С этого момента Грек перестал быть интересен Сайкину. Оставив его в санузле один на один с мыслями о швейцарском хронометре, Сайкин вернулся в коридор.
– Штык, – прозвучал его резкий призыв.
Призыв был напрасным, потому что Штык, как и положено любой тени, находился у Сайкина за спиной.
– Слушаю, – отозвалась тень, заставив хозяина тени вздрогнуть и нервно обернуться.
– Штык, что это за дела с лифтом, с аптекой? Почему я всё узнаю последним?
– Потому что вы интересуетесь этим в последнюю очередь, – прозвучал обезоруживающий ответ.
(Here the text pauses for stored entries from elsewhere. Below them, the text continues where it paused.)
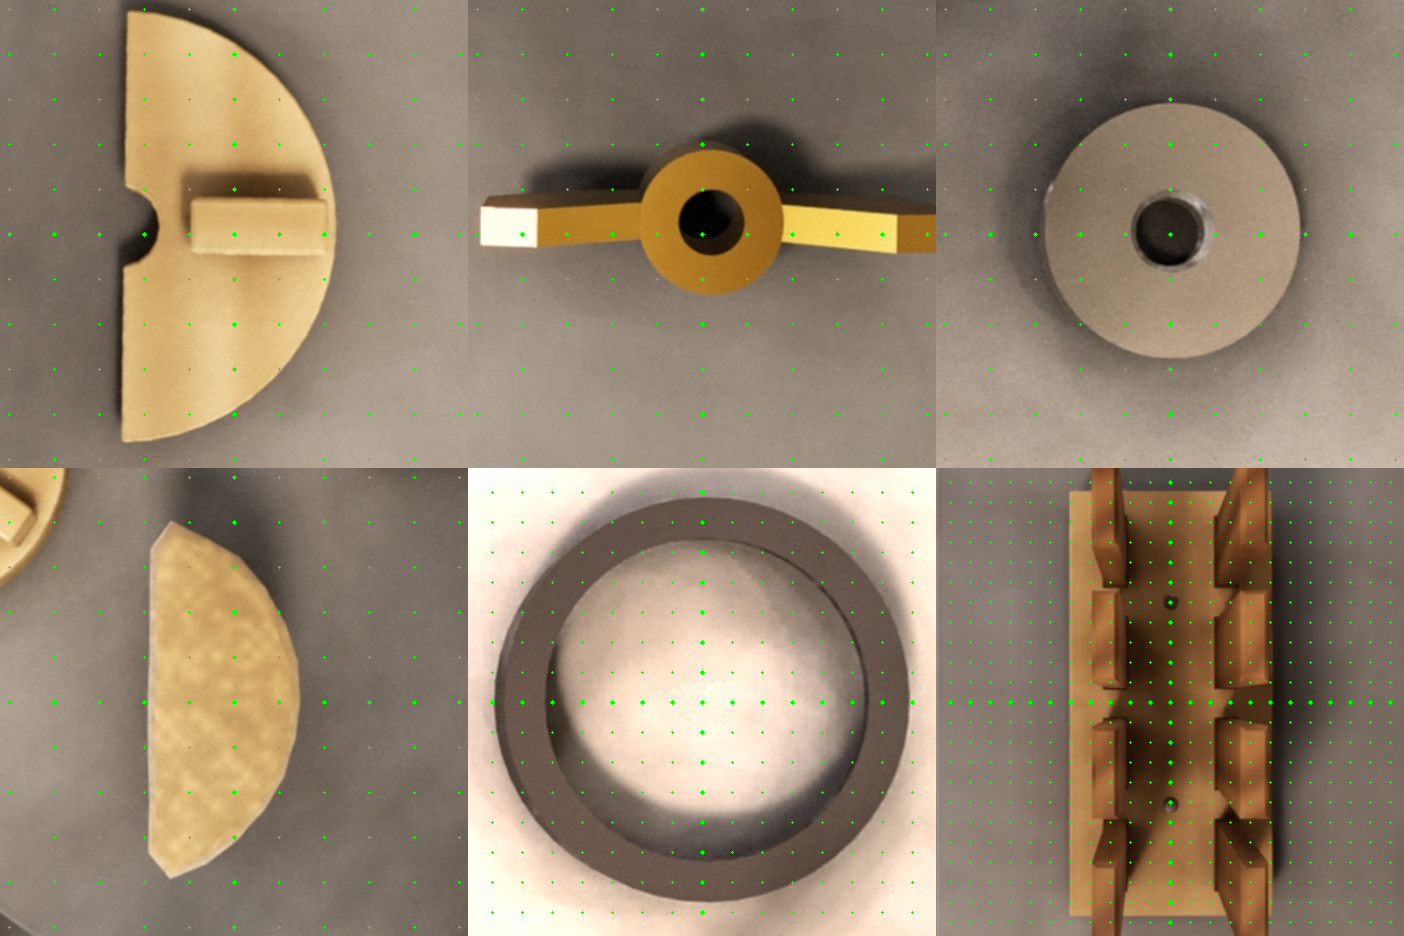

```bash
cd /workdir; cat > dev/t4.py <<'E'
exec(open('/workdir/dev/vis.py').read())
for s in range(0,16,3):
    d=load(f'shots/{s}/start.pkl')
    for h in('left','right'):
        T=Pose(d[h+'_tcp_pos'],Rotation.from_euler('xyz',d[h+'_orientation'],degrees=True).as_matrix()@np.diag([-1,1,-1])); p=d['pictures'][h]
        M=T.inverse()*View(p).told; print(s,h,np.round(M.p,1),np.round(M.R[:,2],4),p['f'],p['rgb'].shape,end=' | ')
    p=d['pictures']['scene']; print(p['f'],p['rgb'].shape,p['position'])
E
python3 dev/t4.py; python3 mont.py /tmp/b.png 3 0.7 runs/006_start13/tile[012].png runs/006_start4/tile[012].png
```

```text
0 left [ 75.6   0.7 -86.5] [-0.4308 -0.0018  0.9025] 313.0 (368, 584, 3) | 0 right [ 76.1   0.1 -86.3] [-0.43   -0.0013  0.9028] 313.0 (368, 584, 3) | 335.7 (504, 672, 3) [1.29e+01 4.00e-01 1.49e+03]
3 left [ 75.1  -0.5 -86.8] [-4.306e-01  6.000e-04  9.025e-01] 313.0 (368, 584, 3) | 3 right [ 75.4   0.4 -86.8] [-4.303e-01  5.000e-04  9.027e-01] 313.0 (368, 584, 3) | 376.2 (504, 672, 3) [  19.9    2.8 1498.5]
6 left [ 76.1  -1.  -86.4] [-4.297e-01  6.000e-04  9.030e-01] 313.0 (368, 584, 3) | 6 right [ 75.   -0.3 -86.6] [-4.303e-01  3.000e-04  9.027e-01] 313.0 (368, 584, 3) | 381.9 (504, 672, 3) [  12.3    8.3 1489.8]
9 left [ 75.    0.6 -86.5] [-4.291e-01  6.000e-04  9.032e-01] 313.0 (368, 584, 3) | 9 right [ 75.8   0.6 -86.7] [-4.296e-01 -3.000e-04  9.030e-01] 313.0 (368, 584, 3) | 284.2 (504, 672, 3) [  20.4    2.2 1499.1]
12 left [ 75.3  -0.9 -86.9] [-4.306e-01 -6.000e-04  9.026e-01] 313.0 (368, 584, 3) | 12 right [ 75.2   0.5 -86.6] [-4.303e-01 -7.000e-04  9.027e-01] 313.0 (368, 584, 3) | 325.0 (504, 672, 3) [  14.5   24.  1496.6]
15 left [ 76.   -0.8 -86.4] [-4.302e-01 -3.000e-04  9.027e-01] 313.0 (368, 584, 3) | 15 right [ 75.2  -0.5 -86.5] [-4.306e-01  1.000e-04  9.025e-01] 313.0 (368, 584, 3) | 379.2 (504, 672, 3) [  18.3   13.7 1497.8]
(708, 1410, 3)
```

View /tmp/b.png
Сайкин смерил свою тень презрительным взглядом. Тень не произвела на него никакого впечатления. Она была мельче, щуплее и гораздо менее выразительной по сравнению со своим хозяином. Нехорошая улыбка исказила лицо Сайкина.
– Ладно, – сообщил он своей тени. – Поговорим в другое время и в другом месте.
Такое предложение могло бы привести в ужас кого угодно, но не тень Сайкина. Тень, вероятно, осознавала, что без тёмной стороны ни один российский руководитель существовать не может, а потому не проявляла беспокойства. А может быть, невыразительная внешность тени не позволяла заметить признаки смятения.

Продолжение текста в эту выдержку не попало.